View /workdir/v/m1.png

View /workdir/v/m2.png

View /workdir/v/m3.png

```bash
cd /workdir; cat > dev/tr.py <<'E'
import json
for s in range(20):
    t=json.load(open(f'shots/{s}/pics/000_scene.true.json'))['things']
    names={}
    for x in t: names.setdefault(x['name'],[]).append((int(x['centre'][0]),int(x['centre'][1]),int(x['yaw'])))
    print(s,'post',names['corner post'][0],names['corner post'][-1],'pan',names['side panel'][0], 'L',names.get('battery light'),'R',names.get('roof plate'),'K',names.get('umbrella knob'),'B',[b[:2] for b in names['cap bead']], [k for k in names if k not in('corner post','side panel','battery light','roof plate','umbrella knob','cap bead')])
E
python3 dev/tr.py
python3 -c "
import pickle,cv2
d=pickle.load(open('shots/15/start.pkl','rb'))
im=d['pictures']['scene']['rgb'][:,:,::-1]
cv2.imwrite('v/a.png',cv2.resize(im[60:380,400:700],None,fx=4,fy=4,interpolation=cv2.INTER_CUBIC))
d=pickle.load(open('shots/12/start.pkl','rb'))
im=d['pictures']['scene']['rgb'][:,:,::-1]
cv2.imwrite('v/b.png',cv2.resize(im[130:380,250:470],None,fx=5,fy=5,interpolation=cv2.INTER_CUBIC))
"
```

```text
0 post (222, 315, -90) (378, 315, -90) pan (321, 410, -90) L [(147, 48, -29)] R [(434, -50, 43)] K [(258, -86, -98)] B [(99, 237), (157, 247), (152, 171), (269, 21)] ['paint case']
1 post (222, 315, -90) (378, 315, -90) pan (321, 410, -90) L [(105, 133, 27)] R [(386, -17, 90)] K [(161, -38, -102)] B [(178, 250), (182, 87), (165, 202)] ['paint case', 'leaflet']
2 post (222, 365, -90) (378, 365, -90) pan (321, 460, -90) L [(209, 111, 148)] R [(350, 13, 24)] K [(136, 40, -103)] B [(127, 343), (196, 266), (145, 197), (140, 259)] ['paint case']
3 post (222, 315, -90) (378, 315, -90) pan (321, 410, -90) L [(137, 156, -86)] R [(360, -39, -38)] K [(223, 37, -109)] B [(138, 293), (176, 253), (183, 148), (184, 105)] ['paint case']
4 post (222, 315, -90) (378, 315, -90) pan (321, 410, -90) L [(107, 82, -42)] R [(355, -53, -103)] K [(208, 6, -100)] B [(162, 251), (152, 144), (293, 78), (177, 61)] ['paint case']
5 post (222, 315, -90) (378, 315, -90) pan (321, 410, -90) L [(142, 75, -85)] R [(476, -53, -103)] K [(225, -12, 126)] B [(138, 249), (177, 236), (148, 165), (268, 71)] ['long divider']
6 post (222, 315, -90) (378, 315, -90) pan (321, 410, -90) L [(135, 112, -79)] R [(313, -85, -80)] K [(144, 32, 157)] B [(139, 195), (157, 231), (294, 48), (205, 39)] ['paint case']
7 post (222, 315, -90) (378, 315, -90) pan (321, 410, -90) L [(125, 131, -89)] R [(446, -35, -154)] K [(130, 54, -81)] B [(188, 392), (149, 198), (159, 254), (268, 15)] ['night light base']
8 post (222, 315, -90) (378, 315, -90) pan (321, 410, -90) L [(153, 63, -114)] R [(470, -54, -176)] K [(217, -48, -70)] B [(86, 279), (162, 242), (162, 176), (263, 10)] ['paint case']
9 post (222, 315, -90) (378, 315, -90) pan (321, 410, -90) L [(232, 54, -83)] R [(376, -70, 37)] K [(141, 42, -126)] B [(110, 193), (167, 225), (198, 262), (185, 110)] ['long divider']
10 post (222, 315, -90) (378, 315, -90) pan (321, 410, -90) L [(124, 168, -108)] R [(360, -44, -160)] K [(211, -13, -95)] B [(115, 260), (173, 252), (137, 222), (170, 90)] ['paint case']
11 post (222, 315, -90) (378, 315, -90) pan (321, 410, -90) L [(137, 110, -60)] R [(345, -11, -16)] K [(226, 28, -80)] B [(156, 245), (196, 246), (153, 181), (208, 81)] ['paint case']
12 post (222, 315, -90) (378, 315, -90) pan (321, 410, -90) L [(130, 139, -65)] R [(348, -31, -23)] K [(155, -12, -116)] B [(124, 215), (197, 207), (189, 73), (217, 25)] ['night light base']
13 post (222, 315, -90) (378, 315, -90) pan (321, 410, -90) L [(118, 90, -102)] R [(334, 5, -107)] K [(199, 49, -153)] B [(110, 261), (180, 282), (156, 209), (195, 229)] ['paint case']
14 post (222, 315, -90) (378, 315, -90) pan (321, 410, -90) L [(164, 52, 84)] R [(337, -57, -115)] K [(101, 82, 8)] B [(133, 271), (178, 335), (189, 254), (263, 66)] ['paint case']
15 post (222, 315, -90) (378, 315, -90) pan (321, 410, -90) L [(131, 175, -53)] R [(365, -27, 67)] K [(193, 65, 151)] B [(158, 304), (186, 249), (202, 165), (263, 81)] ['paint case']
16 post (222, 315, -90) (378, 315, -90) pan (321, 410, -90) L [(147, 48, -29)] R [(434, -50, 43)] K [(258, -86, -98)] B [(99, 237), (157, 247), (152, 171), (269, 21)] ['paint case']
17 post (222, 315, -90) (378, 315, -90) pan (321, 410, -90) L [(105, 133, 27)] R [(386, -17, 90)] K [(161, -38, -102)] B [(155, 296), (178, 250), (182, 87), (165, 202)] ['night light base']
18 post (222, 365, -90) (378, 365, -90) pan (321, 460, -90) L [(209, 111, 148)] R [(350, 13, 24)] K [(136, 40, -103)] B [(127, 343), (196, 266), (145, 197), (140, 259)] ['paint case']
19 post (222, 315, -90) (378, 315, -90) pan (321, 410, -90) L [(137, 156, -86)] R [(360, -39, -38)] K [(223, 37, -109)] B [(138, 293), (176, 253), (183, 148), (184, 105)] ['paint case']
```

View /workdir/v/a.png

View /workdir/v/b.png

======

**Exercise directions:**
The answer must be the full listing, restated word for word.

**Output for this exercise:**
View /workdir/v/m1.png

View /workdir/v/m2.png

View /workdir/v/m3.png

```bash
cd /workdir; cat > dev/tr.py <<'E'
import json
for s in range(20):
    t=json.load(open(f'shots/{s}/pics/000_scene.true.json'))['things']
    names={}
    for x in t: names.setdefault(x['name'],[]).append((int(x['centre'][0]),int(x['centre'][1]),int(x['yaw'])))
    print(s,'post',names['corner post'][0],names['corner post'][-1],'pan',names['side panel'][0], 'L',names.get('battery light'),'R',names.get('roof plate'),'K',names.get('umbrella knob'),'B',[b[:2] for b in names['cap bead']], [k for k in names if k not in('corner post','side panel','battery light','roof plate','umbrella knob','cap bead')])
E
python3 dev/tr.py
python3 -c "
import pickle,cv2
d=pickle.load(open('shots/15/start.pkl','rb'))
im=d['pictures']['scene']['rgb'][:,:,::-1]
cv2.imwrite('v/a.png',cv2.resize(im[60:380,400:700],None,fx=4,fy=4,interpolation=cv2.INTER_CUBIC))
d=pickle.load(open('shots/12/start.pkl','rb'))
im=d['pictures']['scene']['rgb'][:,:,::-1]
cv2.imwrite('v/b.png',cv2.resize(im[130:380,250:470],None,fx=5,fy=5,interpolation=cv2.INTER_CUBIC))
"
```

```text
0 post (222, 315, -90) (378, 315, -90) pan (321, 410, -90) L [(147, 48, -29)] R [(434, -50, 43)] K [(258, -86, -98)] B [(99, 237), (157, 247), (152, 171), (269, 21)] ['paint case']
1 post (222, 315, -90) (378, 315, -90) pan (321, 410, -90) L [(105, 133, 27)] R [(386, -17, 90)] K [(161, -38, -102)] B [(178, 250), (182, 87), (165, 202)] ['paint case', 'leaflet']
2 post (222, 365, -90) (378, 365, -90) pan (321, 460, -90) L [(209, 111, 148)] R [(350, 13, 24)] K [(136, 40, -103)] B [(127, 343), (196, 266), (145, 197), (140, 259)] ['paint case']
3 post (222, 315, -90) (378, 315, -90) pan (321, 410, -90) L [(137, 156, -86)] R [(360, -39, -38)] K [(223, 37, -109)] B [(138, 293), (176, 253), (183, 148), (184, 105)] ['paint case']
4 post (222, 315, -90) (378, 315, -90) pan (321, 410, -90) L [(107, 82, -42)] R [(355, -53, -103)] K [(208, 6, -100)] B [(162, 251), (152, 144), (293, 78), (177, 61)] ['paint case']
5 post (222, 315, -90) (378, 315, -90) pan (321, 410, -90) L [(142, 75, -85)] R [(476, -53, -103)] K [(225, -12, 126)] B [(138, 249), (177, 236), (148, 165), (268, 71)] ['long divider']
6 post (222, 315, -90) (378, 315, -90) pan (321, 410, -90) L [(135, 112, -79)] R [(313, -85, -80)] K [(144, 32, 157)] B [(139, 195), (157, 231), (294, 48), (205, 39)] ['paint case']
7 post (222, 315, -90) (378, 315, -90) pan (321, 410, -90) L [(125, 131, -89)] R [(446, -35, -154)] K [(130, 54, -81)] B [(188, 392), (149, 198), (159, 254), (268, 15)] ['night light base']
8 post (222, 315, -90) (378, 315, -90) pan (321, 410, -90) L [(153, 63, -114)] R [(470, -54, -176)] K [(217, -48, -70)] B [(86, 279), (162, 242), (162, 176), (263, 10)] ['paint case']
9 post (222, 315, -90) (378, 315, -90) pan (321, 410, -90) L [(232, 54, -83)] R [(376, -70, 37)] K [(141, 42, -126)] B [(110, 193), (167, 225), (198, 262), (185, 110)] ['long divider']
10 post (222, 315, -90) (378, 315, -90) pan (321, 410, -90) L [(124, 168, -108)] R [(360, -44, -160)] K [(211, -13, -95)] B [(115, 260), (173, 252), (137, 222), (170, 90)] ['paint case']
11 post (222, 315, -90) (378, 315, -90) pan (321, 410, -90) L [(137, 110, -60)] R [(345, -11, -16)] K [(226, 28, -80)] B [(156, 245), (196, 246), (153, 181), (208, 81)] ['paint case']
12 post (222, 315, -90) (378, 315, -90) pan (321, 410, -90) L [(130, 139, -65)] R [(348, -31, -23)] K [(155, -12, -116)] B [(124, 215), (197, 207), (189, 73), (217, 25)] ['night light base']
13 post (222, 315, -90) (378, 315, -90) pan (321, 410, -90) L [(118, 90, -102)] R [(334, 5, -107)] K [(199, 49, -153)] B [(110, 261), (180, 282), (156, 209), (195, 229)] ['paint case']
14 post (222, 315, -90) (378, 315, -90) pan (321, 410, -90) L [(164, 52, 84)] R [(337, -57, -115)] K [(101, 82, 8)] B [(133, 271), (178, 335), (189, 254), (263, 66)] ['paint case']
15 post (222, 315, -90) (378, 315, -90) pan (321, 410, -90) L [(131, 175, -53)] R [(365, -27, 67)] K [(193, 65, 151)] B [(158, 304), (186, 249), (202, 165), (263, 81)] ['paint case']
16 post (222, 315, -90) (378, 315, -90) pan (321, 410, -90) L [(147, 48, -29)] R [(434, -50, 43)] K [(258, -86, -98)] B [(99, 237), (157, 247), (152, 171), (269, 21)] ['paint case']
17 post (222, 315, -90) (378, 315, -90) pan (321, 410, -90) L [(105, 133, 27)] R [(386, -17, 90)] K [(161, -38, -102)] B [(155, 296), (178, 250), (182, 87), (165, 202)] ['night light base']
18 post (222, 365, -90) (378, 365, -90) pan (321, 460, -90) L [(209, 111, 148)] R [(350, 13, 24)] K [(136, 40, -103)] B [(127, 343), (196, 266), (145, 197), (140, 259)] ['paint case']
19 post (222, 315, -90) (378, 315, -90) pan (321, 410, -90) L [(137, 156, -86)] R [(360, -39, -38)] K [(223, 37, -109)] B [(138, 293), (176, 253), (183, 148), (184, 105)] ['paint case']
```

View /workdir/v/a.png

View /workdir/v/b.png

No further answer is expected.